Note to Mayor Garcetti: Before telling tall tales, be sure at least that they aren't so patently disprovable. There is no such thing as a judicial warrant in deportation proceedings. It just doesn't exist in law.

Warrants to arrest aliens in deportation proceedings are civil/administrative in nature, not judicial, and they are issued under the authority of the DHS secretary (authority was transferred from the attorney general by enactment of the Homeland Security Act of 2002; See 8 USC Section 1226). This isn't just a picky technical distinction; many jurisdictions have specifically laid out the demand for "judicial warrants" before they cooperate, as a way of insisting on the unattainable, thus ensuring that cooperation will never happen.

If you think that distinction is lost on all of these civic leaders, check out the remarks of Steve Adler, mayor of Austin, Texas: "To be clear, somebody that is in this country undocumented has committed a civil violation. Not a criminal violation but a civil violation." Exactly, Mr. Mayor.

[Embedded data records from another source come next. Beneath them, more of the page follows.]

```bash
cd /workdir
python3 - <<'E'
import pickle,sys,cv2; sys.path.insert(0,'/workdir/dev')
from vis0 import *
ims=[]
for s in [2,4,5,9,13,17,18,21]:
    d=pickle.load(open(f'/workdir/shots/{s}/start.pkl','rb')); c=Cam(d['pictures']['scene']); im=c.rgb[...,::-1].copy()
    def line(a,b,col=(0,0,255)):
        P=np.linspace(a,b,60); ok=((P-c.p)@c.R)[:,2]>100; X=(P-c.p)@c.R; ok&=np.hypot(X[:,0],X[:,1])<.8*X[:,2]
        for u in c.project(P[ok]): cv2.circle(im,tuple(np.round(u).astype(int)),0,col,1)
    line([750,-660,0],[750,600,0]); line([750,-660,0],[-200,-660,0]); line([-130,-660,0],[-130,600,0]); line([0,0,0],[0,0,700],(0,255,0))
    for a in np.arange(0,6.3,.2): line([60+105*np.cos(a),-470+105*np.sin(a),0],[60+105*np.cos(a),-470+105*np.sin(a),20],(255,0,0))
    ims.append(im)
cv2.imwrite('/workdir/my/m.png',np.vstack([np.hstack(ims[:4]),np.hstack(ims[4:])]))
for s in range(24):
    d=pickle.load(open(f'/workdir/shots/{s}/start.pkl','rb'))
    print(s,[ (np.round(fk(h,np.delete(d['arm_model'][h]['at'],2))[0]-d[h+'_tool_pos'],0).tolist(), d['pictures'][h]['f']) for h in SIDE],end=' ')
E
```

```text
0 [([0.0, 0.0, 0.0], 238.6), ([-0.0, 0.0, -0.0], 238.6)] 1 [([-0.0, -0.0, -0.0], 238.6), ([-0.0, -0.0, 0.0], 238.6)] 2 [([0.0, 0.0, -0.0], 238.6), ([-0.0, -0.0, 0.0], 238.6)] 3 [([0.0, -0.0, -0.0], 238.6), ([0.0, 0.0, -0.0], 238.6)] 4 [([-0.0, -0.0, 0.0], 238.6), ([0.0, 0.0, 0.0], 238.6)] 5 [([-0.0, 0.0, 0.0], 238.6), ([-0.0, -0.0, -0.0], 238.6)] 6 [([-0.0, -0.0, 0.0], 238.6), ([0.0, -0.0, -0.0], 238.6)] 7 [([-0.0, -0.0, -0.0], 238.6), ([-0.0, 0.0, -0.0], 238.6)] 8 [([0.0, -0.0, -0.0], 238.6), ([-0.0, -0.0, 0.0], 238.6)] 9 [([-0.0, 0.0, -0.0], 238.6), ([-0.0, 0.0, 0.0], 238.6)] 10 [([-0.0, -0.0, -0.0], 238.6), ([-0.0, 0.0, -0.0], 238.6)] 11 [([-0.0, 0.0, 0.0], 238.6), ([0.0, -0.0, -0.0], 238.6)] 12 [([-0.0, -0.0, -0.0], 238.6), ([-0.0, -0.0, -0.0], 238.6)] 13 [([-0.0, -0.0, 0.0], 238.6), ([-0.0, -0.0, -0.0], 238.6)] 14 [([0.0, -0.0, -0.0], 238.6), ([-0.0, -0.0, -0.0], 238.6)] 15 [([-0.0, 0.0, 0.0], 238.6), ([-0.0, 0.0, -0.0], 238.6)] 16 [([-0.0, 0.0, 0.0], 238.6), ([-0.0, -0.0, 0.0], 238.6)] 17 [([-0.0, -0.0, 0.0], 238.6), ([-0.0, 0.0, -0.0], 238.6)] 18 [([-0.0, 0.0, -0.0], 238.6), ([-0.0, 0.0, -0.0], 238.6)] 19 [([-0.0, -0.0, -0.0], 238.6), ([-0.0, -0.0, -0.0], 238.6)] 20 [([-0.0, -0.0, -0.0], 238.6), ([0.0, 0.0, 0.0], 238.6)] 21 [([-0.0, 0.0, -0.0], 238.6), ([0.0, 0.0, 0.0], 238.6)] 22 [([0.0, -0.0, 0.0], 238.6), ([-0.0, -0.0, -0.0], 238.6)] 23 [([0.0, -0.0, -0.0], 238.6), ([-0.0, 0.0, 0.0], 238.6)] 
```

But federal law is still federal law, and the last time I checked, the Constitution did not give state and local governments the power to thwart federal efforts to enforce the immigration laws, or to decide on their own which grounds of deportability should be honored and which ones ignored because they don't accord with your open-borders outlook.

Reading all of these remarks, particularly Garcetti's, I was reminded of Stephen Glass, a enterprising and inventive reporter for the New Republic in the 1990s who went so far in fabrication that he actually created fake websites and sources to back up his stories.

If I were one of those other kinds of enterprising and inventive journalists, the kind called "fact checkers", I would undoubtedly be labeling the defensive comments of these various civic leaders as "pants on fire" or assigning the maximum number of "pinnochios" or whatever.

But I think we should take a different path. By this blog, I'm establishing "Whoppers" and, using that as the standard of measure, hereby collectively assign them the maximum. Congratulations to all of you! You are the proud first recipients of 10 Whoppers each. Be careful not to eat them all at one time. You might get sick.